Karl Strauss Brewing Company, headquartered in San Diego, CA, just opened their ninth and tenth brewpubs, and Fred Glick, VP of brewpubs for the company, says the company’s success is due to a focus on culture.

“Culture really starts at the top. There are places that have phenomenal beer and really good food, but if they miss the people element, they won’t be successful. If you don’t engage your employees and they don’t care about the guests, you aren’t going be successful no matter what you do.”

– Fred Glick, Brewpubs Vice President

Glick says it’s critical to build a culture in which employees truly care about guests.

“We define culture in simple terms,” he said. “It’s ‘how we do things around here.’ It’s everything from standard operating procedures and training manuals to how to interact with each other.” Glick explains the company’s core ideology includes their mission (what’s the purpose of the company; where are we trying to go), a purpose statement and core company values.

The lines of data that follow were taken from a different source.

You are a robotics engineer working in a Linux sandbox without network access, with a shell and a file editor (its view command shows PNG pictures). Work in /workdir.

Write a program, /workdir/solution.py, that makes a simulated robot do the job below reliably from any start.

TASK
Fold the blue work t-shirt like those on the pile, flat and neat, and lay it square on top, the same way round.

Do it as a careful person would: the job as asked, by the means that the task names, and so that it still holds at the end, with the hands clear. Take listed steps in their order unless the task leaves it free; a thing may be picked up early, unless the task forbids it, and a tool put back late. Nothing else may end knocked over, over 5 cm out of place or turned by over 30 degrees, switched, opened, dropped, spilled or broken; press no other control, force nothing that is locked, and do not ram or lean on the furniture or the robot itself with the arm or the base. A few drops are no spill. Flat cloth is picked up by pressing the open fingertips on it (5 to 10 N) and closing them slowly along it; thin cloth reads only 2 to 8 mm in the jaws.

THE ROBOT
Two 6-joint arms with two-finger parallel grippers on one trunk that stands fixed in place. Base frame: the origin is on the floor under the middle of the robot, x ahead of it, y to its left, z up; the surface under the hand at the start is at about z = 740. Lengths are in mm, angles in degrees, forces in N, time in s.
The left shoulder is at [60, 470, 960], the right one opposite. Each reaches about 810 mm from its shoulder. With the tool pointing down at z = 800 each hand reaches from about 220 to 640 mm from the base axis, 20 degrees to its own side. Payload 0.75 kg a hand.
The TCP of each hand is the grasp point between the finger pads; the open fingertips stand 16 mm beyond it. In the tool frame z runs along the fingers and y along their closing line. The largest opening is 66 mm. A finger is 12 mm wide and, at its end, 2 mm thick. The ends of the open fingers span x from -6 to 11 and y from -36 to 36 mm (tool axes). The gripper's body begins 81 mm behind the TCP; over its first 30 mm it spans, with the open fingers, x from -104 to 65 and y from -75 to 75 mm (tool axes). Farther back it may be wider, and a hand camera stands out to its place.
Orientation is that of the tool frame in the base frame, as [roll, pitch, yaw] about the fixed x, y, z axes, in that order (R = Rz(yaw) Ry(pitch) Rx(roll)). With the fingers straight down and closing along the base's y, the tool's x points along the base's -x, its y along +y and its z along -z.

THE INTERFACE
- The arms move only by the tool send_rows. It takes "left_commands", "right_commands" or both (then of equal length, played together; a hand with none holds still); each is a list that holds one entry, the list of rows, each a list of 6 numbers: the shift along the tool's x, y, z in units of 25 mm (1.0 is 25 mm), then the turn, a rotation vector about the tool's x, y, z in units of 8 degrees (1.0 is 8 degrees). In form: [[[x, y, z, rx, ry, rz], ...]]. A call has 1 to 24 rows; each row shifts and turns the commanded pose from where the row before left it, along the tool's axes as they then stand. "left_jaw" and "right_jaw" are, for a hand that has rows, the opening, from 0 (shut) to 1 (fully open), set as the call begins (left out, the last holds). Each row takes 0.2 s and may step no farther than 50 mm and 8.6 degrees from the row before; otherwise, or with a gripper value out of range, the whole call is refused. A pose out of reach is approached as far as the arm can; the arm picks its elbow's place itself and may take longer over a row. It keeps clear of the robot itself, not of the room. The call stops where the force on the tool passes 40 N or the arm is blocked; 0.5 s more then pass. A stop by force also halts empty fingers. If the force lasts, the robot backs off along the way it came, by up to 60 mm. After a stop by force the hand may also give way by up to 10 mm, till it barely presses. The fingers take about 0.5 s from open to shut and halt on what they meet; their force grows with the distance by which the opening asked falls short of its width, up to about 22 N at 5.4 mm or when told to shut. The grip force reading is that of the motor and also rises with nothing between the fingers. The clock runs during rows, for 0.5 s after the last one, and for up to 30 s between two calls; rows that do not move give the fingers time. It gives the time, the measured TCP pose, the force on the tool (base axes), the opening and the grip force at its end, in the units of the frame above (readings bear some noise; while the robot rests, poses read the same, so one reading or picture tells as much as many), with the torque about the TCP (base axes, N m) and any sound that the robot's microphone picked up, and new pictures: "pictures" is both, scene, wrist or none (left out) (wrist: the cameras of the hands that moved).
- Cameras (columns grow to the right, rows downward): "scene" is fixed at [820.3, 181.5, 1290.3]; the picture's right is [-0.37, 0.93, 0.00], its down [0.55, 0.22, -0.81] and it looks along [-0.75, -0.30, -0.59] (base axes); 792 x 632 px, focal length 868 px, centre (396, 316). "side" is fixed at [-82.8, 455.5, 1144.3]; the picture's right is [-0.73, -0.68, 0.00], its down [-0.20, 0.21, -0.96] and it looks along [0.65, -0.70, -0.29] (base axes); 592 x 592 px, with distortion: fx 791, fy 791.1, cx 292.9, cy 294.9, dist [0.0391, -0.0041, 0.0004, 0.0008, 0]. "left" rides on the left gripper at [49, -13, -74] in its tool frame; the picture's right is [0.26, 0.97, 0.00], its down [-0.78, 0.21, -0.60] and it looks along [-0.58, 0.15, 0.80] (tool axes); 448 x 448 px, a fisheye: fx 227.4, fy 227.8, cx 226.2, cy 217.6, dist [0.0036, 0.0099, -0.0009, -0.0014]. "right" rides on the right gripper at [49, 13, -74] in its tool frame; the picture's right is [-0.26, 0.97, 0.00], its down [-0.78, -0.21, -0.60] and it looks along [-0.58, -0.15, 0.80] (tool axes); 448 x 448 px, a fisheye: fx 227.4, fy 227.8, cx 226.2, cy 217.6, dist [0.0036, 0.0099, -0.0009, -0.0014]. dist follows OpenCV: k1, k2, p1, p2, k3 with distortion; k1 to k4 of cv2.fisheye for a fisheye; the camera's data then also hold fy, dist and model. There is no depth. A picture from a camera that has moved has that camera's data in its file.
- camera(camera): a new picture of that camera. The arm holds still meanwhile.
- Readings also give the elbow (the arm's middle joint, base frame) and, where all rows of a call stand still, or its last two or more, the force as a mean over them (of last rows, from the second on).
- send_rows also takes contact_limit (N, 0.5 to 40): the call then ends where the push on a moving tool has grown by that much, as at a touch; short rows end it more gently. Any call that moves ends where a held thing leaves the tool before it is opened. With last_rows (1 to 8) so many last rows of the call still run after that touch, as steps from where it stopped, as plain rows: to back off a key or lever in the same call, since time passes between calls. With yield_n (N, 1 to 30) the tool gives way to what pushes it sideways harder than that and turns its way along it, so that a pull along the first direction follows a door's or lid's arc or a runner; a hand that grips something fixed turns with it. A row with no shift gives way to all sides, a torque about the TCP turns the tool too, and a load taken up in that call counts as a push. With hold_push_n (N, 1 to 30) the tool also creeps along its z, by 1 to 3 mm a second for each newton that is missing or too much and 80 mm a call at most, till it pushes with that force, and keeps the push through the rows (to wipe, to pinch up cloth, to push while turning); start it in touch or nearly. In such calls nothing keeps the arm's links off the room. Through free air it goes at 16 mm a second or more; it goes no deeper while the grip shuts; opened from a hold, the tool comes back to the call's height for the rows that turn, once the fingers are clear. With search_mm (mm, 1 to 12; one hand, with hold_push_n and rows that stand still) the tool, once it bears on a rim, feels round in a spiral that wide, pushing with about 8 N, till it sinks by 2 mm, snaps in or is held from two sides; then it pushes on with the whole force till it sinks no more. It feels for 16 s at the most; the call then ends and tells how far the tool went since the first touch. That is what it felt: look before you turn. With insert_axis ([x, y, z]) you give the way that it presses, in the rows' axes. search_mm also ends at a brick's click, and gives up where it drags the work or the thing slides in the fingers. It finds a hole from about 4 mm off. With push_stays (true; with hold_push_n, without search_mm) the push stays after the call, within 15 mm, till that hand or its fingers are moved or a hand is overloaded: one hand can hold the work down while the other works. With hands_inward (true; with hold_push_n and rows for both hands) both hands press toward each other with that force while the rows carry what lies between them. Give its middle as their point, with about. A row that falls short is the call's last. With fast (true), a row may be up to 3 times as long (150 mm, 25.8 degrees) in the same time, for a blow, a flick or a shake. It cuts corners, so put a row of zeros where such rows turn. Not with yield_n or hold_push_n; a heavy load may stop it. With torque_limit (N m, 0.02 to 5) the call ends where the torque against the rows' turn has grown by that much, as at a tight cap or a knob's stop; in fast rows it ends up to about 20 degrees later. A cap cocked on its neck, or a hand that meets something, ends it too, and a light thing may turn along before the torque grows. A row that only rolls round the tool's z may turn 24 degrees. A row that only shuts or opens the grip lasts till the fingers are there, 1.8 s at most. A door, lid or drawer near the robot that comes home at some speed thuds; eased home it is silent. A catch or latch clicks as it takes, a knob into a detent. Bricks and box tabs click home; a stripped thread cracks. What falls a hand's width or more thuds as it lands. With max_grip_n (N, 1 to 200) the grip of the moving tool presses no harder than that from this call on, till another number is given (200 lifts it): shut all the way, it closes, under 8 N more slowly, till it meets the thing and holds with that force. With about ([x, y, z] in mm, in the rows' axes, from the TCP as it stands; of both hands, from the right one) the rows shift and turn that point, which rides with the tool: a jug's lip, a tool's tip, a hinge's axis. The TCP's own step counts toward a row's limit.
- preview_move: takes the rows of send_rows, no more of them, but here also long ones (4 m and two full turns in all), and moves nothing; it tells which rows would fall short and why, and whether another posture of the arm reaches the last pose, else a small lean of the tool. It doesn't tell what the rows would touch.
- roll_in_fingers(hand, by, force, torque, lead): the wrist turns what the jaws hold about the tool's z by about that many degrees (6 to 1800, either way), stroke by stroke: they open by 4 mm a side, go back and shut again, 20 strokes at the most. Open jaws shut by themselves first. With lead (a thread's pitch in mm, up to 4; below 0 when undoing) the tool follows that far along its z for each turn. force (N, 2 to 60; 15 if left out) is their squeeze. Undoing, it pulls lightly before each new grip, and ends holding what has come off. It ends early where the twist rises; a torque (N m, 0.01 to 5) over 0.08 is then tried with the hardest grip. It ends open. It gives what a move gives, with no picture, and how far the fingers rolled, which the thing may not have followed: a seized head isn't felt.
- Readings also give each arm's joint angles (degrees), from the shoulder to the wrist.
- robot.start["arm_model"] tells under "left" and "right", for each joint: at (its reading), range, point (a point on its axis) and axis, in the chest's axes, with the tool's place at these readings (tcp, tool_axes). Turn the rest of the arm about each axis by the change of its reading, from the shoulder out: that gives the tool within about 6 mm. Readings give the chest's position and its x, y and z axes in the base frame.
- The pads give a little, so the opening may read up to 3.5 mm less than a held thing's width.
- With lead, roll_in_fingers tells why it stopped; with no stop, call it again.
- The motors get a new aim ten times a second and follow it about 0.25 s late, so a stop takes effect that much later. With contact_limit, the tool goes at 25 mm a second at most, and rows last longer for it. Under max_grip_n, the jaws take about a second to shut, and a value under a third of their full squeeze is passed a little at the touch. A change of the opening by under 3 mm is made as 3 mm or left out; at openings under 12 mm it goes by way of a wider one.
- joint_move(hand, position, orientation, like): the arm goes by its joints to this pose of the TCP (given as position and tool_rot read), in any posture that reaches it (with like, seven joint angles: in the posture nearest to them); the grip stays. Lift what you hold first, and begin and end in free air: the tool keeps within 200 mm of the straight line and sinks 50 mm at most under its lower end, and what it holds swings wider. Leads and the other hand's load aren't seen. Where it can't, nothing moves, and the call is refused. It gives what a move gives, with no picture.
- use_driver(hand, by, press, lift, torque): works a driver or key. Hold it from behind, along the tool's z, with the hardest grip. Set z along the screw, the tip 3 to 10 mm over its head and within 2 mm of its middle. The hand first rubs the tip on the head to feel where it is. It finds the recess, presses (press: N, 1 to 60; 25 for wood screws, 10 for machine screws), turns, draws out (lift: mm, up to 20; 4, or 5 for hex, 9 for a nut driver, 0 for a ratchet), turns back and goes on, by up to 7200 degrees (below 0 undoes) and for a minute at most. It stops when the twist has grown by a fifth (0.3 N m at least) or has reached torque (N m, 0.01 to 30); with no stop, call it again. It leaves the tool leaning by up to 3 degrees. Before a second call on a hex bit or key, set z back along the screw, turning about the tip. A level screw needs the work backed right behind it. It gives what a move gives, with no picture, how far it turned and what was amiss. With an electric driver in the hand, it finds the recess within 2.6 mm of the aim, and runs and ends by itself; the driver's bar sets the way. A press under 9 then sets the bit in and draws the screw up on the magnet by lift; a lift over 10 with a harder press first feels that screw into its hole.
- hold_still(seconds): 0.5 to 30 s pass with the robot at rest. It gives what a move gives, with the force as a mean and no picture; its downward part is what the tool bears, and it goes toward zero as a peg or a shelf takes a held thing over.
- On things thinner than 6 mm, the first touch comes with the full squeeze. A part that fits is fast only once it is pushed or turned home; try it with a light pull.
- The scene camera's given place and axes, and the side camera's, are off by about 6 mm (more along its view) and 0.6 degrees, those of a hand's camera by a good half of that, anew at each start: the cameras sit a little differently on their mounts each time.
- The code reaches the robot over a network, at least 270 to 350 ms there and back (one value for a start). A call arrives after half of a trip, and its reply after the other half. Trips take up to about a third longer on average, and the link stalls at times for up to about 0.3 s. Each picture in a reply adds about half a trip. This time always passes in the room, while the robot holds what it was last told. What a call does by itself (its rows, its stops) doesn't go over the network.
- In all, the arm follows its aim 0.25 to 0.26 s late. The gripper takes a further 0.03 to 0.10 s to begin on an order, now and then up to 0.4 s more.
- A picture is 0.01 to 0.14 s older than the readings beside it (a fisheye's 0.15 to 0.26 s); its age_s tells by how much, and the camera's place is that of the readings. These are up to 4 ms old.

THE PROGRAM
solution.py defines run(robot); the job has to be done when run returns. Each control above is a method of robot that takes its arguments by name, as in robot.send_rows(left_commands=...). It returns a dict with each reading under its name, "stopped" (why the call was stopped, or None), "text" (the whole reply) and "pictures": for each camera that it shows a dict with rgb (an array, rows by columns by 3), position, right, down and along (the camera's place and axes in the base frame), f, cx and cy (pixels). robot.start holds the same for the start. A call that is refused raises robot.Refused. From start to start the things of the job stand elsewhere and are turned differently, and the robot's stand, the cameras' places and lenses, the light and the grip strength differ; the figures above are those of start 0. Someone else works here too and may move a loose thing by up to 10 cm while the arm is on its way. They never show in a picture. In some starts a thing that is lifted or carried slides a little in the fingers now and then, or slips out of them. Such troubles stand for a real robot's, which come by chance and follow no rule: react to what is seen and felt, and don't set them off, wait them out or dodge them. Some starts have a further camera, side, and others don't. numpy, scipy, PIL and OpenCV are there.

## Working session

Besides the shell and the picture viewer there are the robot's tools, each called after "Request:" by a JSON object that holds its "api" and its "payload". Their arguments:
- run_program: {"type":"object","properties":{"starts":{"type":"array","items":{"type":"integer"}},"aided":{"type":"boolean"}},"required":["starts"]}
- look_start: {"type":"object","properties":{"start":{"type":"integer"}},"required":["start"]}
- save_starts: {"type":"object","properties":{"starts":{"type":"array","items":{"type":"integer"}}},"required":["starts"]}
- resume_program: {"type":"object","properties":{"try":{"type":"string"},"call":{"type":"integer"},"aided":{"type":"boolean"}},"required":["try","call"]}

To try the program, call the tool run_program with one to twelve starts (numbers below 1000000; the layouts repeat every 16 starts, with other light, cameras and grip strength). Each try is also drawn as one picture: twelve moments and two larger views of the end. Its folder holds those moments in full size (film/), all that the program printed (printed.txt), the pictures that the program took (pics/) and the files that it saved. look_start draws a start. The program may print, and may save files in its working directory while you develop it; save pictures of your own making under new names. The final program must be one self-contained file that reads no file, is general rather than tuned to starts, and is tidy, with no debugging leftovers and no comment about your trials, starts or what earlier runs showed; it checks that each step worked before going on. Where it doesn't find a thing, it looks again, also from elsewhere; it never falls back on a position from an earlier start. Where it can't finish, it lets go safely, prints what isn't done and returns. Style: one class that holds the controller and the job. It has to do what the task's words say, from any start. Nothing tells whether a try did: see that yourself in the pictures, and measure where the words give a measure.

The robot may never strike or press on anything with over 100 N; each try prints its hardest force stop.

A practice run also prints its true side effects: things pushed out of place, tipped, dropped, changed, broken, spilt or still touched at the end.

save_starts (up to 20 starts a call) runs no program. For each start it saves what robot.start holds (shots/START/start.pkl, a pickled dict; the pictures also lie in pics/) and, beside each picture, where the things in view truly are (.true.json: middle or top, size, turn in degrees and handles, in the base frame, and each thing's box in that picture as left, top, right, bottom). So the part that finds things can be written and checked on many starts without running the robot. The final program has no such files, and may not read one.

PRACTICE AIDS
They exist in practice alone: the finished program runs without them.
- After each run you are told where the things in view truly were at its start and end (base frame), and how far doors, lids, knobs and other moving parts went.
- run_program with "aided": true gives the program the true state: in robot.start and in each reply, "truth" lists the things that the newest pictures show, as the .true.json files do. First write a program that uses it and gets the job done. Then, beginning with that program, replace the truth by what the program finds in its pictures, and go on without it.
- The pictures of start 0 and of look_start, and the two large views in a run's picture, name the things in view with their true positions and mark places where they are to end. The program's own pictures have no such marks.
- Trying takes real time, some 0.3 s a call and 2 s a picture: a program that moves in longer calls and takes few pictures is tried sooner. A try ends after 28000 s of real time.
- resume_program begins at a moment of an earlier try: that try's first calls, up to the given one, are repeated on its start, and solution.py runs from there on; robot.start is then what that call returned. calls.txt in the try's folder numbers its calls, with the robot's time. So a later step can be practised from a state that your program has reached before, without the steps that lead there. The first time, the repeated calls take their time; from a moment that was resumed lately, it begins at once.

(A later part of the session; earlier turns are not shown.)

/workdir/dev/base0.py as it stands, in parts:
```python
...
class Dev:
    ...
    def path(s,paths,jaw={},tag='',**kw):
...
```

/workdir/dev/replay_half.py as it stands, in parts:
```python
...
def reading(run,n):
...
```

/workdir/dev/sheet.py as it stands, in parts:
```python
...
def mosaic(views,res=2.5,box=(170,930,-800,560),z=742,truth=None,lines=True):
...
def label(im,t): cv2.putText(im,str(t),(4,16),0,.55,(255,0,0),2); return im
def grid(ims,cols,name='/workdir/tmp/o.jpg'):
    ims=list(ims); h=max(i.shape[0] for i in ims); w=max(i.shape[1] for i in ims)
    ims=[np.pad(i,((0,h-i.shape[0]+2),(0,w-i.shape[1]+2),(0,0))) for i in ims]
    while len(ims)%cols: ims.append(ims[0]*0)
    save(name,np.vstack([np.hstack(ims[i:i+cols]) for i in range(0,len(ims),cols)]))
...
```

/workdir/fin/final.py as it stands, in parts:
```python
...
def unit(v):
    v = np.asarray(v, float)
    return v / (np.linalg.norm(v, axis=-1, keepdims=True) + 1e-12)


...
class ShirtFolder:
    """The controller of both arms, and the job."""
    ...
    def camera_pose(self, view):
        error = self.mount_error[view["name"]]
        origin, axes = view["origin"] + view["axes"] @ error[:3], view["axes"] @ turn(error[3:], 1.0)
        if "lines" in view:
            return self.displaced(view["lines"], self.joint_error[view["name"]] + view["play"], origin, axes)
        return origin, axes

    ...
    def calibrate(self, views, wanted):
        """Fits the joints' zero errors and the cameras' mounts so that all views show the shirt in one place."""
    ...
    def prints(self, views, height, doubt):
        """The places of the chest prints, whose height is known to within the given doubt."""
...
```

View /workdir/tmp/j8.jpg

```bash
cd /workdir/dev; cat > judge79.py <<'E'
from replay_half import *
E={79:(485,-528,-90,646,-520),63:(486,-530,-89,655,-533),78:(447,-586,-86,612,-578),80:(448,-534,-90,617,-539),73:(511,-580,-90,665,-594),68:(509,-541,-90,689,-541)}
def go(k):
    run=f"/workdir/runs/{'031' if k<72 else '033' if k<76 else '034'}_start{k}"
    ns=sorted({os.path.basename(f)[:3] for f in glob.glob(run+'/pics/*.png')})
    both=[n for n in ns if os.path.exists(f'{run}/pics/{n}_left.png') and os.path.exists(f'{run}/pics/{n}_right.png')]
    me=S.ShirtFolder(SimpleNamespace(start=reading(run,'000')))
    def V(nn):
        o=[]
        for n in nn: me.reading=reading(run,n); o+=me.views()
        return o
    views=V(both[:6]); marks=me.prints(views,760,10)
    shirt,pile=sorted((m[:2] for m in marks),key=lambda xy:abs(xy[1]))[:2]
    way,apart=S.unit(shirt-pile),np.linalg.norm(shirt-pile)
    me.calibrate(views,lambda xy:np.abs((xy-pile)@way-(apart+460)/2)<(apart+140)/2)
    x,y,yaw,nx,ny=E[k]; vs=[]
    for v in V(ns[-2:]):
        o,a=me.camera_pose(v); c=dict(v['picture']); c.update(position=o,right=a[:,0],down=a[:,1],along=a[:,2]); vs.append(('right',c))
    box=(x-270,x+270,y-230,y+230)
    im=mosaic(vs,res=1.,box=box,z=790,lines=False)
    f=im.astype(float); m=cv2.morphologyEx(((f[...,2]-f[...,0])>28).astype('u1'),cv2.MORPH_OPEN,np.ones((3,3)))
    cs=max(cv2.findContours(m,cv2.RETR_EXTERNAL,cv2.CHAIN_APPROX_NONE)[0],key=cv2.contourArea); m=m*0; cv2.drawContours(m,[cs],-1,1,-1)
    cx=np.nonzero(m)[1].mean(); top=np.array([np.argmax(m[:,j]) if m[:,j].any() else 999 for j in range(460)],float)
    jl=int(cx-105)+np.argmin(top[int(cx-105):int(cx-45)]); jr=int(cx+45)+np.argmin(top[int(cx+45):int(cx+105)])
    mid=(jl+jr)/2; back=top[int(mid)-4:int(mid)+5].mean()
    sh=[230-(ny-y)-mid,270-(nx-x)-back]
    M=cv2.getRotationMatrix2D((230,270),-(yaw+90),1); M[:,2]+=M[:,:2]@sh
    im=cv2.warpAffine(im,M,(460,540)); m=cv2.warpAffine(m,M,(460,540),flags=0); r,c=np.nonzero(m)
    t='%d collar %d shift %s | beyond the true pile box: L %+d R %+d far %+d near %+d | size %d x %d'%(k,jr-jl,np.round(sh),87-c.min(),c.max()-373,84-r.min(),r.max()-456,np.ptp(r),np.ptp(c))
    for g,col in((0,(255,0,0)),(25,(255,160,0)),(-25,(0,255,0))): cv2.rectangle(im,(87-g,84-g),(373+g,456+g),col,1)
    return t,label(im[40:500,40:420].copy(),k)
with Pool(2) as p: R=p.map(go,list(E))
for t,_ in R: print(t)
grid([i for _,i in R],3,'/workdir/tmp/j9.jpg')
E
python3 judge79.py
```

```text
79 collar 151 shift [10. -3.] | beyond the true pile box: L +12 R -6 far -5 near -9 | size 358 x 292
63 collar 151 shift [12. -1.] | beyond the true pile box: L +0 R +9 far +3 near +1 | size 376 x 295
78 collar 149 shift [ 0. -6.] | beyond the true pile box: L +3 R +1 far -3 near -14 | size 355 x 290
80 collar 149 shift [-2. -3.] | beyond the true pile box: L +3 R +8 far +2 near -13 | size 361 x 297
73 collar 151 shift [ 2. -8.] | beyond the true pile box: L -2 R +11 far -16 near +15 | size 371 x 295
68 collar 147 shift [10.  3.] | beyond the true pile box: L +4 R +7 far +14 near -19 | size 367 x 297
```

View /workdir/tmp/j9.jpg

“It’s critical that you define these and write them down,” said Glick. “If you don’t have them, they exist already without you. Your employees will create your culture for you if you don’t define it. If you’re just starting out, engage your employees to be part of the process — you’ll have a lot more buy-in. But don’t just write your company’s core ideology on a poster on the wall. It has to live and breathe in everything you do.”

There are challenges in dealing with Millennials, who are likely to be the age group applying for positions.

“[Millenials] don’t see the world the way all of us see the world. Millennials expect instant recognition, and they want to be brought up into the company right away. They want to connect to a vision and purpose, so you have to have something they buy into.”

– Fred Glick, Brewpubs Vice President

Glick says the goal of Karl Strauss is to be “the most-loved craft brewer in San Diego.”

“We have a soft, fuzzy, warm, lots-of-hugs thing,” he said. “The ‘how’ we do that is our purpose statement, and that’s what people go to work to do every day. It’s critical that people know what the goal is, and for us, it’s making people happy one Karl Strauss beer at a time.”

If management doesn’t connect with what employees do daily, a portion of the “what” is lost. Glick uses the example of what a dishwasher’s job and goal might be — spotless glassware, everything shines in the back of the house. “That might be how I interact with the front of the house staff who are interacting with guests,” he said. “It’s a lot easier for a front-of-the-house employee to see the connection because they’re the ones making people happy.”

The connection to the guest is where you win or lose,” said Glick. “It isn’t just the beer. Beer is the most important part of your brewery. If you don’t get the beer right, nothing else matters.” The food is important, but the reason people return to certain places is because of how someone made them feel when they were there.


One of the Karl Strauss values, and the one Glick says is most critical in connecting to human beings, is care for each other, our environment and the community.

“Caring for each other is something society needs a little bit more of right now,” he said. “It’s basically ‘do until others’, using magic words; please and thank you when you’re walking through the brewpub, and just being kind to each other.”